There are things I need to do—lots of them. They range from cleaning the bathroom, to taking care of the dog, to preparing for a class I’m teaching tomorrow at the university, to helping my wife lead our community group this evening.
And there are things I would enjoy doing. They range from taking a ride on the Little Miami Bike Trail to taking a nap this afternoon. (I will try not to do both of these things at the same time.)
In this context, it was the second sentence of my affirmation that struck me, and that I am trying to understand. Can those two things—what I need to do and what I enjoy doing—really be one?
I think that the short answer is, Yes! However, as with most short answers, this “Yes!” needs to be unpacked.
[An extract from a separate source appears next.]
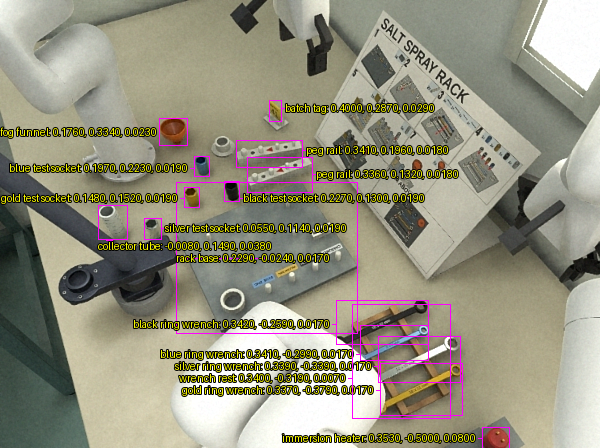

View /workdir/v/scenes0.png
Can necessity and enjoyment be one? Yes, but the word “can” is crucial here. The unity of “need-to” and “enjoyment of” is possible, but not inevitable. We all know people (and some of us have been those people) who never enjoy anything—even things they enjoy! If that sounds like a contradiction in terms, it is. But we’ve probably all experienced that, either with other people or with our own selves.
In his book The Screwtape Letters, C.S. Lewis has one of his characters (who is in hell) say, “I now see that I spent most of my life in doing neither what I ought nor what I liked.” I do believe that there is hell. I don’t know if people are that honest and aware in hell. But sometimes, I do suspect that some of us occasionally visit the suburbs of hell. Any time when we don’t do what we need to do or what we enjoy doing, we are probably flirting with hell. And rest assured that hell will always flirt back.
And perhaps, on the other side of the equation, one aspect of Heaven is that those who are there have discovered a way to make necessity and enjoyment one. Perhaps the last stanza of Robert Frost’s poem, “Two Tamps in Mud Time” strikes the right balance, which is Unity. Frost pictures a man (himself?) splitting wood when two unemployed lumberjacks walk by. One of them stands to watch, and the man splitting wood knows only too well that the lumberjack is silently asking for work to make some money. And the necessity of one man trumps the enjoyment of another man.
But Frost ends with the following observation:
“But yield who will to their separation,
My object in living is to unite
My avocation and my vocation
As my two eyes make one in sight.
Only where love and need are one,
And the work is play for mortal stakes,
Is the deed ever really done
For Heaven and the future’s sakes.”
So, today, by God’s grace—and only by God’s grace can I do this—I will balance and unify what I need to do and what I enjoy doing. Writing this blog post is a first step.